И снова настороженное молчание в ответ.
- Сама не знаю почему, но зацепила меня тема спасения исторических личностей, просто до печенок достала, до гипофиза... А твоя упертость и вовсе выбесила. Штирлица она собралась анекдотами мучить. Приколистка. И так мне захотелось тебя в прошлое отправить, чтоб на своей шкуре... чтоб осознала... И вот...
- Что?
- Отправила, - виновато развела руками Наталья. Сама не знаю как, но отправила. В общем, ты теперь Евдокия Лопухина.
- Чего? - Юля оказалась способна только на короткие реплики. Слова подлиннее застревали в горле. При этом сам факт попадания почему-то не подвергался сомнению, равно и возможности Наташки. Во сне и не такое случается. Особенно после коньяка, а уж если он паленый... Тут и до реанимации дело может дойти.
- Я говорю, что с сегодняшнего дня ты стала Евдокией Федоровной Лопухиной, последней русской царицей, женой Петра Первого. Год на дворе семь тысяч двести третий от Сотворения мира, месяц май, день...
- Какой год? - слабым голосом спросила Юля.
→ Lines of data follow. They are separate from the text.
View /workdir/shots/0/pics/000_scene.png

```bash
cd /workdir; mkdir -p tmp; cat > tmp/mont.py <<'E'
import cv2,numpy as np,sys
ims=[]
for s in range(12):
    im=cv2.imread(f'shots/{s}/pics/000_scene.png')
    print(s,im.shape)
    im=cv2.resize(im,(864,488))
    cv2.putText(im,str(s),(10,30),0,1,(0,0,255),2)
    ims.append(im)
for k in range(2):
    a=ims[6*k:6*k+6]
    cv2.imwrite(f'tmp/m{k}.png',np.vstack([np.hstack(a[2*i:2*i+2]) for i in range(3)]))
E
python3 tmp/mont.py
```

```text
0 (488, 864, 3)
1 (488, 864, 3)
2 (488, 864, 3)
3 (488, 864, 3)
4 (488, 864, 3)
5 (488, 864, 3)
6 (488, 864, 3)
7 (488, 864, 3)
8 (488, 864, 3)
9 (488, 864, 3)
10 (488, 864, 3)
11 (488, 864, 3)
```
- Тысяча шестьсот девяносто третий, дремучая ты женщина, - поморщилась Наталья. - Тебе двадцать четыре, мужу двадцать один, свекрови...
- А она-то тут причем?
- Свекрови сорок один, - ‘не заметила вопроса’ Наташка. - Осталось ей месяцев восемь, не больше. До весны точно не доживет. Доконаете вы Наталью Кирилловну. Сынок загулами да пьянками, ты скандалами, так что надо тебе поторапливаться. Не успеешь мужа к себе за это время привязать, получишь охлаждение и в перспективе монастырь. Хочешь в монастырь, Юль? - подруга подняла на подругу совершенно безумные глаза.
- Издеваешься? - обиделась та.
- Самую капельку, - хмыкнула Наталья. - В общем, времени у тебя немного, но думаю управишься. Мужа влюбишь, станешь ему опорой.
- Верной соратницей, - подсказала Юлька.
- Ага, - расплылась в улыбке Наташка. - Станете на пару окно в Европу прорубать, Питер строить и шведов под Полтавой гонять. Как тебе перспективка, а?
- Мрачноватая, - честно ответила Юля.
- Да ладно, - не поверила Наташка. - Только подумай, чего ты сможешь добиться! Аж дух захватывает, такого можно наворотить. Стоит только подсказать Петру...
- А вот хрен тебе, Наташ, - обломала разогнавшуюся прогрессоршу Юля. - Не собираюсь я Россию с колен поднимать и с алкашом Петрушей производственные романы крутить. У меня вообще большие подозрения на его счет. Небось не зря он с Алексашкой ночевал.
- Да ты!.. - зашлась в праведном гневе подружка. - Ты можешь столько сделать! Главное начни, а там само пойдет.
- Поедет, - поддержала Юлька, а потом покачала головой. - Не полезу я в политику, зашибут.
- А как же? - совершенно растерялась Наталья. Теперь она совсем не походила на всемогущую вершительницу судеб. - Я же так хорошо все придумала.
- Вот и занимай место царицы, а я не нанималась.
- Значит, в монастырь поедешь Юль? - грустно спросили подруга.
- Не-а, - открестилась от такой радости Юлька. - В Италию махну. Давно в Венецию хотелось!
- Ты этого не сделаешь, - обиженно задрожали губы вершительницы истории. - Не посмеешь. Я так все хорошо придумала. Ты должна вынести урок...
- Вынесла уже, - Юлька покрутила пальцем у виска. - Как проснусь, первым делом куплю путевку в Италию.